A volte 5 e come e successo anche 8 mesi, dal momento della loro rottura, che costringono la famiglia, alla fine, ad acquistare il pezzo perchè “tua figlia non può stare 8 mesi senza sentire nulla. Noi ogni giorno facciamo sacrifici io non lavoro più per dedicarmi alle sue attività e ai suoi bisogni. L’impianto è costituito in parti elettrici con cavetti che mandano l’impulso al nervo uditivo attraverso onde radio, se un cavetto ha un anomalia la bimba non sente più”. Il suo mondo diventa silente, senza rumori. I regressi psicologici sono dietro l’angolo.
quando si guasta viene da me e mi dice non sento aiutami!
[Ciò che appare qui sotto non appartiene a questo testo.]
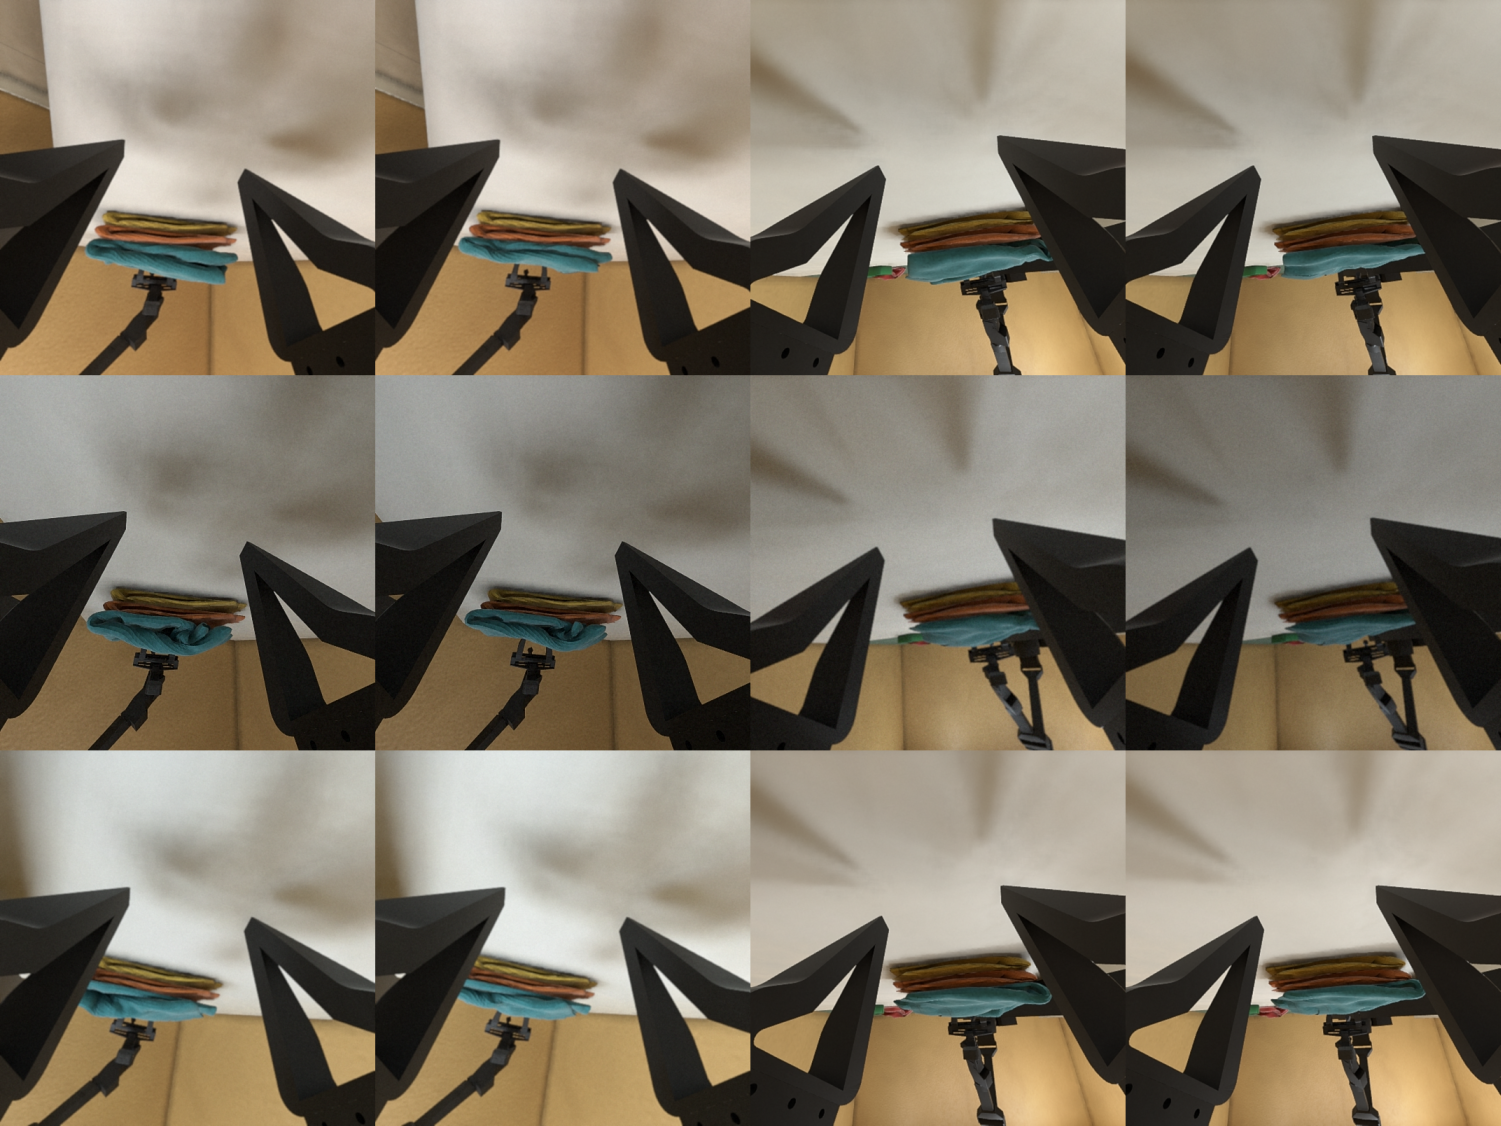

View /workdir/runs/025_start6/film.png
Lasciare una bimba nel silenzio assordante e più totale per 8 mesi a volte diventa la prassi. La negazione di quei processi che la fanno andare a scuola ad apprendere, a socializzare, alle terapie mediche “questo – spiega la madre – sarebbe un regresso e non posso più permettere ciò, infatti da due anni non faccio più le pratiche Asl“.
L’appello
“Vorrei dire a questi enti che loro sono i tutori a cui affidiamo le cure dei nostri bambini porgete loro più cuore se siete padri lottate per i loro diritti per la loro crescita insieme a noi per una società migliore vi farebbe davvero onore l’impegno mostrato. Sono i fatti che contano”.
Noi l’abbiamo raccontata
Non vogliamo risposte, ma speriamo che una porta si apra quando ci si bussa, che una risposta giunga nei tempi “umani”… sperando di non dover scrivere ancora.